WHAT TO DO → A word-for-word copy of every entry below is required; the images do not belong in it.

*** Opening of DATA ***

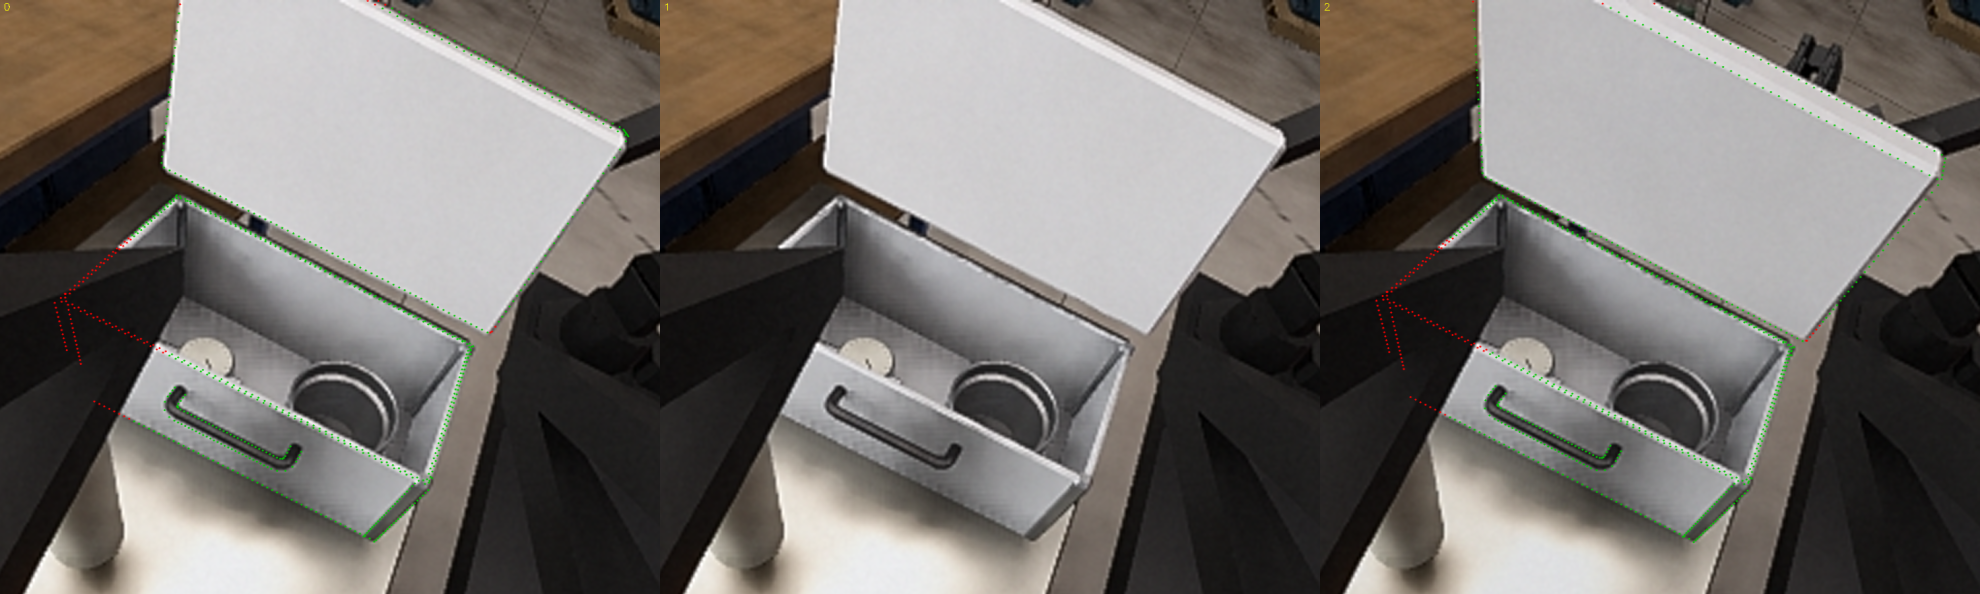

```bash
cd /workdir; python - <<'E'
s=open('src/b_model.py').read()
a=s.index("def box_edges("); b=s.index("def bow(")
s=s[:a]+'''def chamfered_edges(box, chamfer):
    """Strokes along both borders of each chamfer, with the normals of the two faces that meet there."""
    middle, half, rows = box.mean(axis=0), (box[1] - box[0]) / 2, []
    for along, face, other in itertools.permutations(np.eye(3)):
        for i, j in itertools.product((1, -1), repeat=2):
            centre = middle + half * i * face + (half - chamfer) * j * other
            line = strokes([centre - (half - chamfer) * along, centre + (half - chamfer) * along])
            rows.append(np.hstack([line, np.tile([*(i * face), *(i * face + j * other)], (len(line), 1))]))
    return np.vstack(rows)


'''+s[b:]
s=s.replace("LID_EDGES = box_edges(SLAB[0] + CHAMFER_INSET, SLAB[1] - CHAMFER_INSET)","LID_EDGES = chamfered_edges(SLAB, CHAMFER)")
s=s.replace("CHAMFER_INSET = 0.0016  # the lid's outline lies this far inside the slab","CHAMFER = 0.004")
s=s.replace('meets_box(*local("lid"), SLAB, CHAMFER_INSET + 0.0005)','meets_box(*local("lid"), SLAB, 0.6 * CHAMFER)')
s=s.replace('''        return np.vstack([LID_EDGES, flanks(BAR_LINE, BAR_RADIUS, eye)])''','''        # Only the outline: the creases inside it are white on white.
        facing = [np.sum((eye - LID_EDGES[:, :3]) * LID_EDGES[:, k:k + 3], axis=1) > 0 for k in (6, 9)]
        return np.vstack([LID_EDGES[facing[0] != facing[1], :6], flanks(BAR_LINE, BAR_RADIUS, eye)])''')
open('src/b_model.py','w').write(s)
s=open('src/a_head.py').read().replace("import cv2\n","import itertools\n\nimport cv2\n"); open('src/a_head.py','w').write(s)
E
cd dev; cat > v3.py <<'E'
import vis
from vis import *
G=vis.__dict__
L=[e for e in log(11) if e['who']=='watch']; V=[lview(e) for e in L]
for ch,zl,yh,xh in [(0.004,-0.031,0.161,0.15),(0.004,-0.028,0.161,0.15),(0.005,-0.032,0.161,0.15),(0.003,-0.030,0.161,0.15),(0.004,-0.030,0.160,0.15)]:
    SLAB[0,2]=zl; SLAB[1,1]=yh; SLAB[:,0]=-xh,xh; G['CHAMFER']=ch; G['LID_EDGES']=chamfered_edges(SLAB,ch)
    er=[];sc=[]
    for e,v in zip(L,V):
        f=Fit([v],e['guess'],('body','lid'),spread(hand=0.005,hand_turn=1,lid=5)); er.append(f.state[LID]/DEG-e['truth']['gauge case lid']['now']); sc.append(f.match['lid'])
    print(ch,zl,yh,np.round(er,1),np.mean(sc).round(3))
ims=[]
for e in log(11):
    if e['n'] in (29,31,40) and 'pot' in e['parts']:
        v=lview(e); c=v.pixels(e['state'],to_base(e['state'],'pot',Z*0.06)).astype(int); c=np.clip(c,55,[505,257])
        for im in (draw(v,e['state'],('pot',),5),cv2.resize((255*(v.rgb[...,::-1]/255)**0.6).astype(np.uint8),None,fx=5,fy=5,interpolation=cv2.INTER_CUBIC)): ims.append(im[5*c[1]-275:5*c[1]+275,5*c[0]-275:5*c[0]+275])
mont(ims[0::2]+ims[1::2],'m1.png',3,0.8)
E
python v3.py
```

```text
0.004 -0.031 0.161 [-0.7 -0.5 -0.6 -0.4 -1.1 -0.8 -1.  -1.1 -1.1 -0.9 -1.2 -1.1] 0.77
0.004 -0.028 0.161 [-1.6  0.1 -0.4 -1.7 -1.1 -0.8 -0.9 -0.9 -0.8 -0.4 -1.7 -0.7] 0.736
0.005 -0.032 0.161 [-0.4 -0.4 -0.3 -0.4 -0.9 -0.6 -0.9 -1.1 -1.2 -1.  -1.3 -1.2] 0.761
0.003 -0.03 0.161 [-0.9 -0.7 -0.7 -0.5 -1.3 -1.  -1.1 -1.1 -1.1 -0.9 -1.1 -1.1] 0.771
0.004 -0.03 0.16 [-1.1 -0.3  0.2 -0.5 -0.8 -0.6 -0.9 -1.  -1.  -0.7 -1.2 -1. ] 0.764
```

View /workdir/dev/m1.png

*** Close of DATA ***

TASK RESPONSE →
```bash
cd /workdir; python - <<'E'
s=open('src/b_model.py').read()
a=s.index("def box_edges("); b=s.index("def bow(")
s=s[:a]+'''def chamfered_edges(box, chamfer):
    """Strokes along both borders of each chamfer, with the normals of the two faces that meet there."""
    middle, half, rows = box.mean(axis=0), (box[1] - box[0]) / 2, []
    for along, face, other in itertools.permutations(np.eye(3)):
        for i, j in itertools.product((1, -1), repeat=2):
            centre = middle + half * i * face + (half - chamfer) * j * other
            line = strokes([centre - (half - chamfer) * along, centre + (half - chamfer) * along])
            rows.append(np.hstack([line, np.tile([*(i * face), *(i * face + j * other)], (len(line), 1))]))
    return np.vstack(rows)


'''+s[b:]
s=s.replace("LID_EDGES = box_edges(SLAB[0] + CHAMFER_INSET, SLAB[1] - CHAMFER_INSET)","LID_EDGES = chamfered_edges(SLAB, CHAMFER)")
s=s.replace("CHAMFER_INSET = 0.0016  # the lid's outline lies this far inside the slab","CHAMFER = 0.004")
s=s.replace('meets_box(*local("lid"), SLAB, CHAMFER_INSET + 0.0005)','meets_box(*local("lid"), SLAB, 0.6 * CHAMFER)')
s=s.replace('''        return np.vstack([LID_EDGES, flanks(BAR_LINE, BAR_RADIUS, eye)])''','''        # Only the outline: the creases inside it are white on white.
        facing = [np.sum((eye - LID_EDGES[:, :3]) * LID_EDGES[:, k:k + 3], axis=1) > 0 for k in (6, 9)]
        return np.vstack([LID_EDGES[facing[0] != facing[1], :6], flanks(BAR_LINE, BAR_RADIUS, eye)])''')
open('src/b_model.py','w').write(s)
s=open('src/a_head.py').read().replace("import cv2\n","import itertools\n\nimport cv2\n"); open('src/a_head.py','w').write(s)
E
cd dev; cat > v3.py <<'E'
import vis
from vis import *
G=vis.__dict__
L=[e for e in log(11) if e['who']=='watch']; V=[lview(e) for e in L]
for ch,zl,yh,xh in [(0.004,-0.031,0.161,0.15),(0.004,-0.028,0.161,0.15),(0.005,-0.032,0.161,0.15),(0.003,-0.030,0.161,0.15),(0.004,-0.030,0.160,0.15)]:
    SLAB[0,2]=zl; SLAB[1,1]=yh; SLAB[:,0]=-xh,xh; G['CHAMFER']=ch; G['LID_EDGES']=chamfered_edges(SLAB,ch)
    er=[];sc=[]
    for e,v in zip(L,V):
        f=Fit([v],e['guess'],('body','lid'),spread(hand=0.005,hand_turn=1,lid=5)); er.append(f.state[LID]/DEG-e['truth']['gauge case lid']['now']); sc.append(f.match['lid'])
    print(ch,zl,yh,np.round(er,1),np.mean(sc).round(3))
ims=[]
for e in log(11):
    if e['n'] in (29,31,40) and 'pot' in e['parts']:
        v=lview(e); c=v.pixels(e['state'],to_base(e['state'],'pot',Z*0.06)).astype(int); c=np.clip(c,55,[505,257])
        for im in (draw(v,e['state'],('pot',),5),cv2.resize((255*(v.rgb[...,::-1]/255)**0.6).astype(np.uint8),None,fx=5,fy=5,interpolation=cv2.INTER_CUBIC)): ims.append(im[5*c[1]-275:5*c[1]+275,5*c[0]-275:5*c[0]+275])
mont(ims[0::2]+ims[1::2],'m1.png',3,0.8)
E
python v3.py
```

```text
0.004 -0.031 0.161 [-0.7 -0.5 -0.6 -0.4 -1.1 -0.8 -1.  -1.1 -1.1 -0.9 -1.2 -1.1] 0.77
0.004 -0.028 0.161 [-1.6  0.1 -0.4 -1.7 -1.1 -0.8 -0.9 -0.9 -0.8 -0.4 -1.7 -0.7] 0.736
0.005 -0.032 0.161 [-0.4 -0.4 -0.3 -0.4 -0.9 -0.6 -0.9 -1.1 -1.2 -1.  -1.3 -1.2] 0.761
0.003 -0.03 0.161 [-0.9 -0.7 -0.7 -0.5 -1.3 -1.  -1.1 -1.1 -1.1 -0.9 -1.1 -1.1] 0.771
0.004 -0.03 0.16 [-1.1 -0.3  0.2 -0.5 -0.8 -0.6 -0.9 -1.  -1.  -0.7 -1.2 -1. ] 0.764
```

View /workdir/dev/m1.png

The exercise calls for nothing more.